一旁的胡慵早就吓傻了,此时闻言,赶忙嬉皮笑脸的说道:
“这是自然,这是自然,小人一定为韩先生准备好。”
嬴贞拍了拍额头,皱眉道:“我这记性是真不好,我刚才说什么来着?”
胡慵听到这里,脸上一阵抽搐,内心在经过一番挣扎后,开始扯下身上锦衣,绑在双腿上,然后一蹦一跳的出了小亭,
“扑通”一声,人已经跃进湖中,
双腿被绑,再是擅泳也没用,这位胡公子在湖中奋力扑腾着,湖水灌入他的口鼻,喝了个饱。
嬴贞托腮望向湖面,笑道:“胡公子真是有雅兴啊, 竟然喜欢下雨天游泳?”
那跪在地上的黑衣中年扈从,浑身一震颤抖,少主若是出了意外,他这条命绝对也保不住,可对方是秦王啊,他此刻连求情的胆子都没有了。
出身魁字营的韩闯见湖心中渐渐没了动静,赶忙向嬴贞抱拳道:
“上将军,胡公子虽是阴邪狡诈,在通州地界无恶不作,但他身上还颇有几分江湖义气,属下恳请上将军恩准,准许胡公子去咱魁字营入伍历练。

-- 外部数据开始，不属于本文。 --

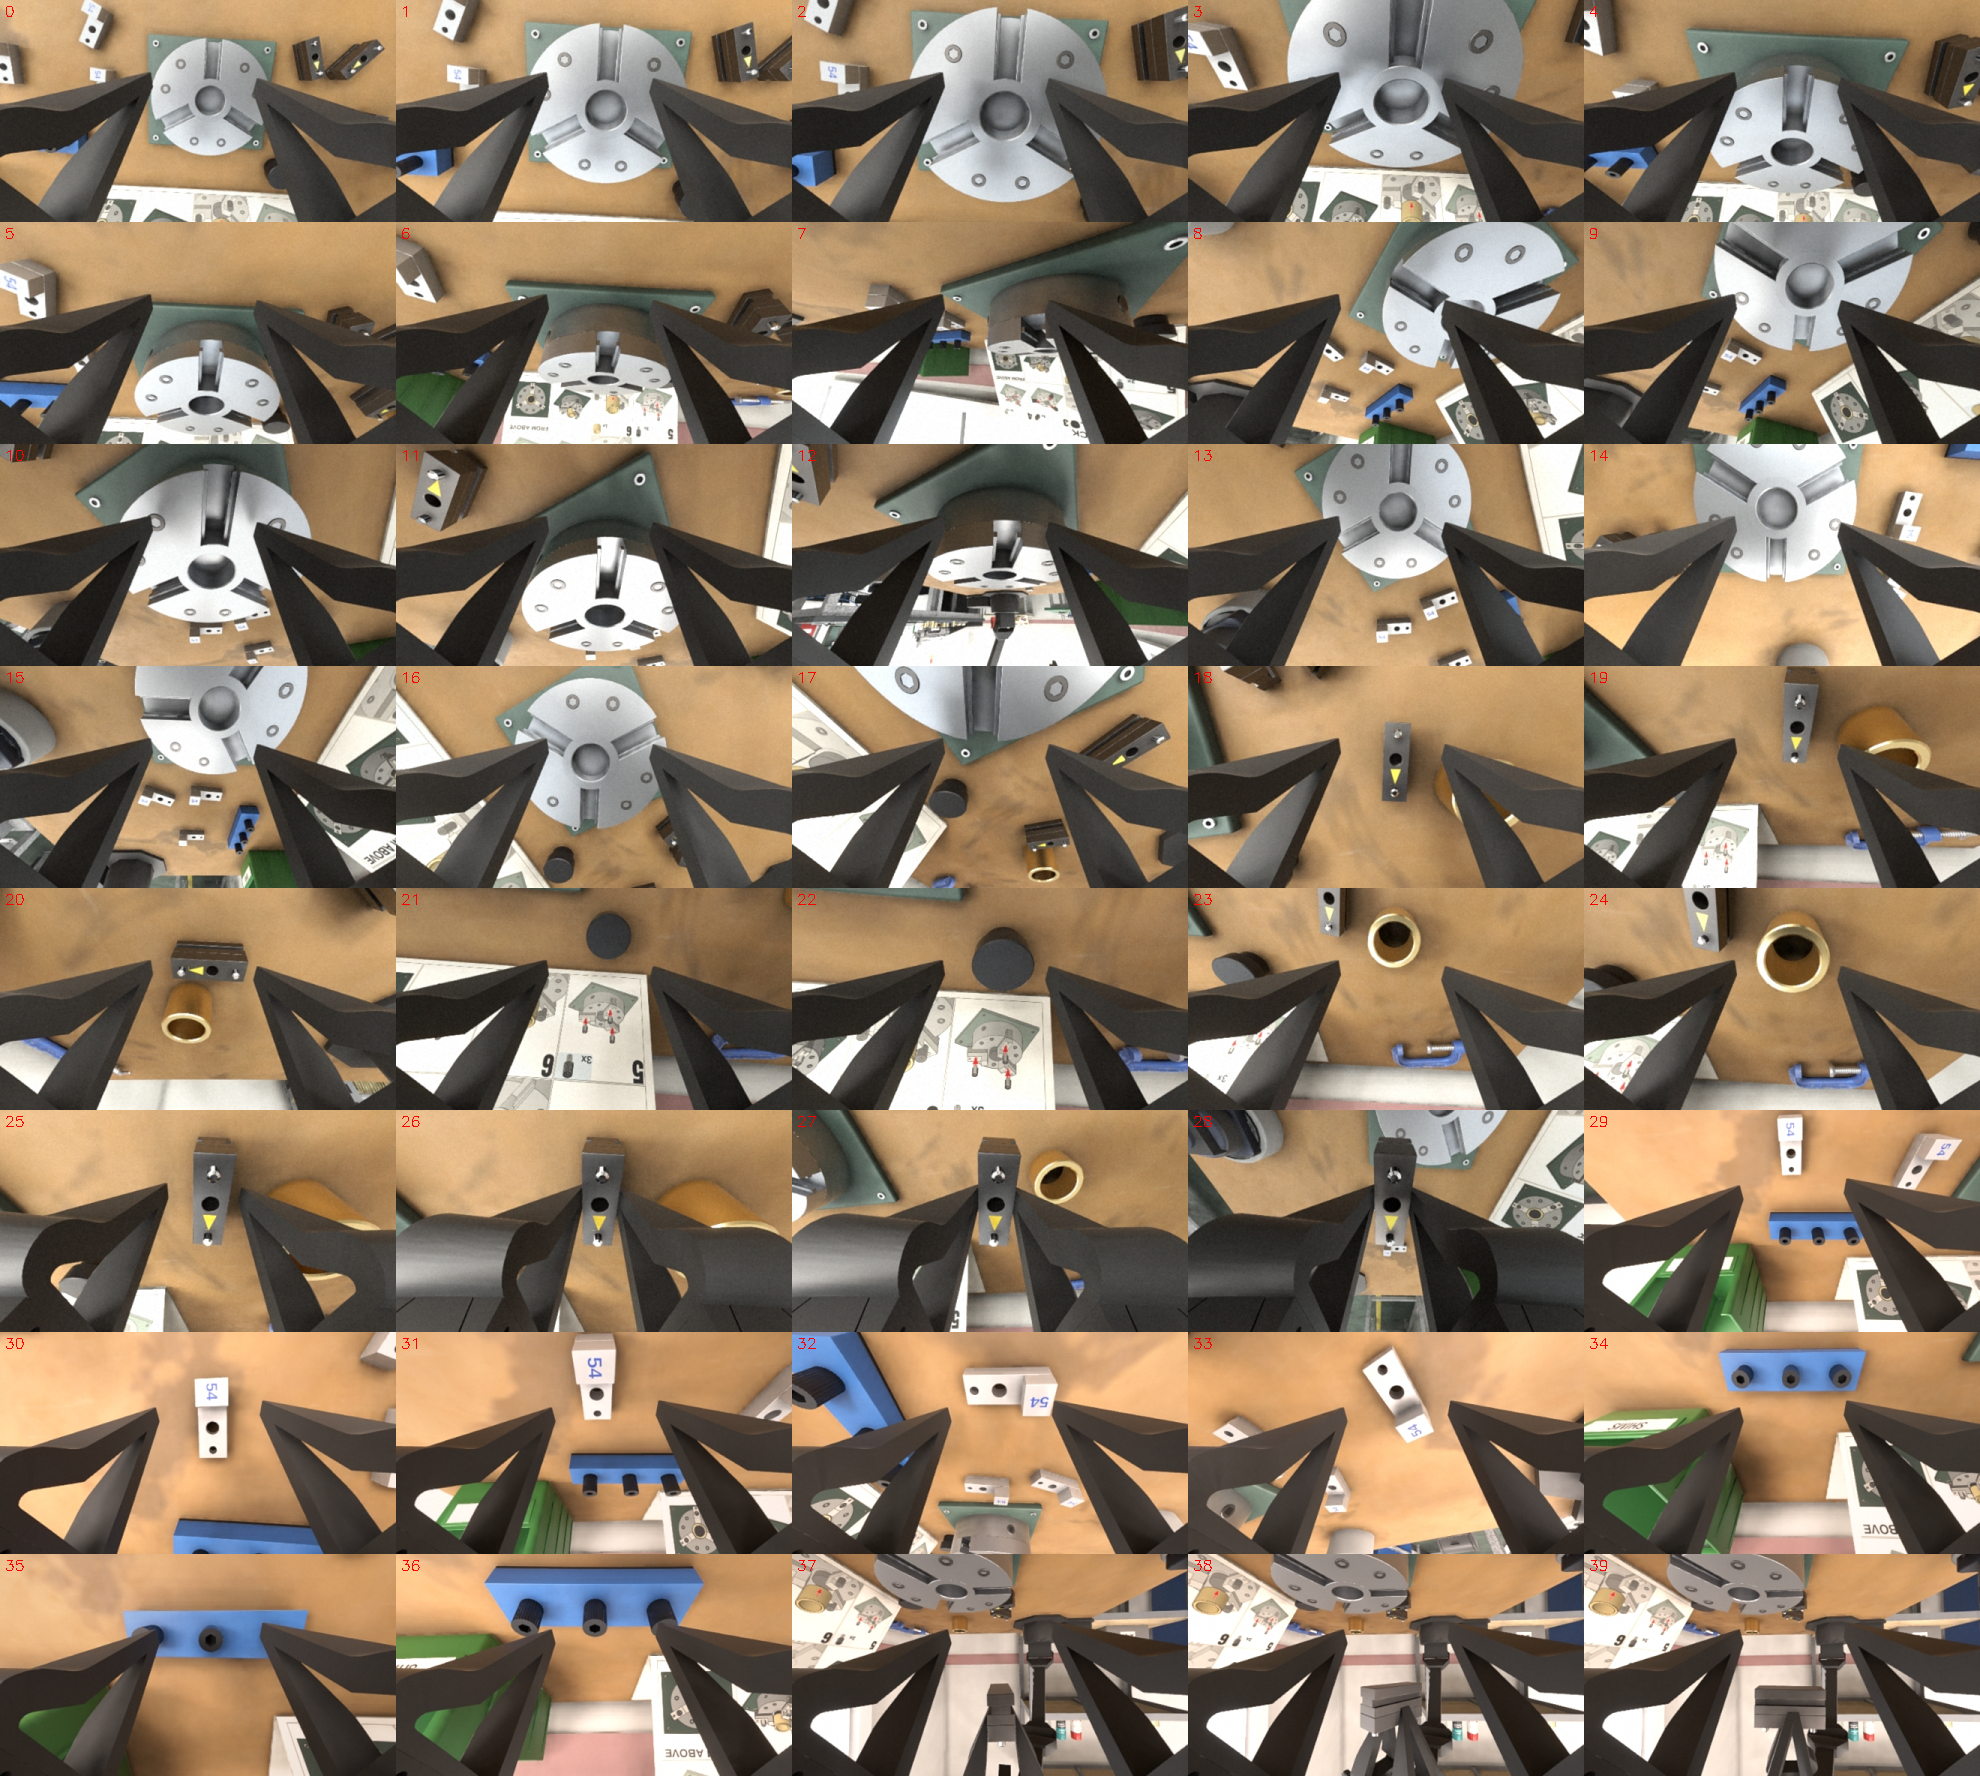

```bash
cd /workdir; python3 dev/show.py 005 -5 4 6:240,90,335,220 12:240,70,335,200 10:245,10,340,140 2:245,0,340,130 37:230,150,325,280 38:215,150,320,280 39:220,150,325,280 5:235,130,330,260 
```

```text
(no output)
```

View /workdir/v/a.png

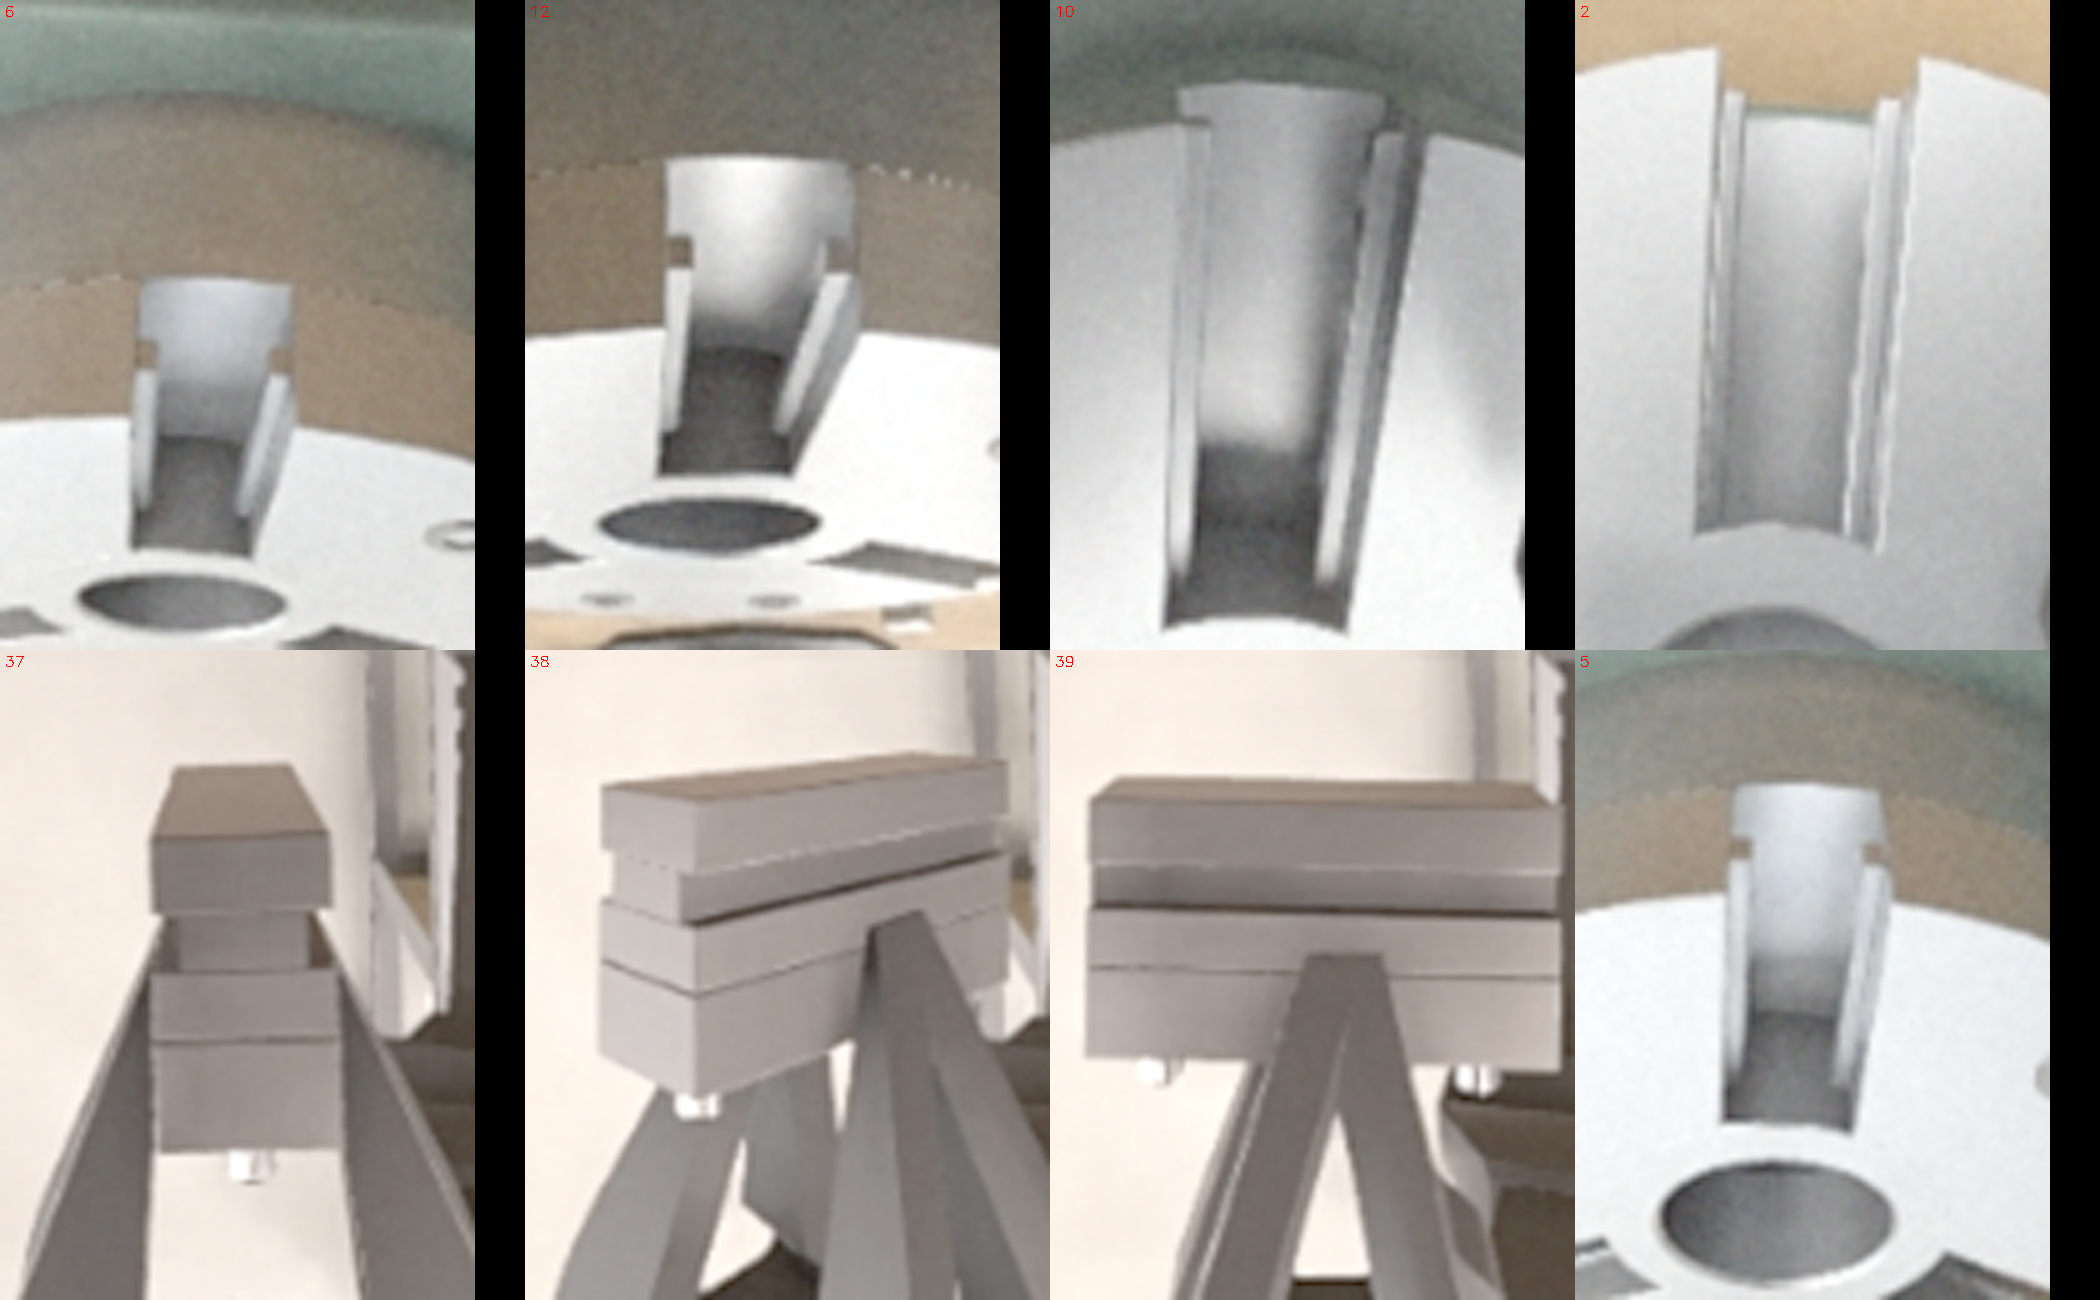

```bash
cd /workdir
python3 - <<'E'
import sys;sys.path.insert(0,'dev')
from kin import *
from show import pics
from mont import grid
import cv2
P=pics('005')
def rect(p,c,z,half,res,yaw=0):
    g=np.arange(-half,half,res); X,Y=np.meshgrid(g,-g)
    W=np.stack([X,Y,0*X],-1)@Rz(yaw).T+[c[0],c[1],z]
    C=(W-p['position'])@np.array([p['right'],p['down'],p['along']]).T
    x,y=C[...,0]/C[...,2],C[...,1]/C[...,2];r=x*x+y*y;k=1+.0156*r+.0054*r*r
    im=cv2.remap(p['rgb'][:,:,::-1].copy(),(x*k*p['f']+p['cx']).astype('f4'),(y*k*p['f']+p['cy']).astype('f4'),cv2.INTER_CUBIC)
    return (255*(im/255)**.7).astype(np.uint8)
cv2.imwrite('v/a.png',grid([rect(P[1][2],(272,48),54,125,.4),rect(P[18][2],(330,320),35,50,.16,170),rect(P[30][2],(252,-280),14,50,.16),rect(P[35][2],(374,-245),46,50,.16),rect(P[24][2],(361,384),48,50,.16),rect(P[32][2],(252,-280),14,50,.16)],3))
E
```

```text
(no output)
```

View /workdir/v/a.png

”
嬴贞想了想,点头道:“好主意,拖上来吧。”
黑衣扈从哪还敢犹豫,赶忙将昏迷的胡慵给拎了上来,又在其身上推拿片刻,胡慵这才缓缓苏醒,
醒来的第一件事,就是下跪,磕头。
“胡公子是怎么看出本王不会杀你的?”
胡慵浑身湿漉漉的,闻言诚惶诚恐道:
“小人怎敢揣摩殿下心思,殿下让小人跳湖,那是小人的荣幸。”
嬴贞忍不住笑了:
“胡邴槐能有你这样的儿子,算是祖坟冒青烟了,回了桐州,跟你爹说一声,就说我嬴贞让你去魁字营历练历练,走的时候,记得多带点钱,我那魁字营中的儿郎们可都是一帮穷鬼,至於盐矿的事,本王自会处理妥当。”
盐矿的事都给你挑明了,话说到这个份上,胡慵哪还有胆子不同意。
“殿下让我去哪,我就去哪,小人谢殿下提拔之恩。”
“胡公子还不走?难道还想让本王留你吃饭?”
“不敢不敢,小人这就走......这就走......”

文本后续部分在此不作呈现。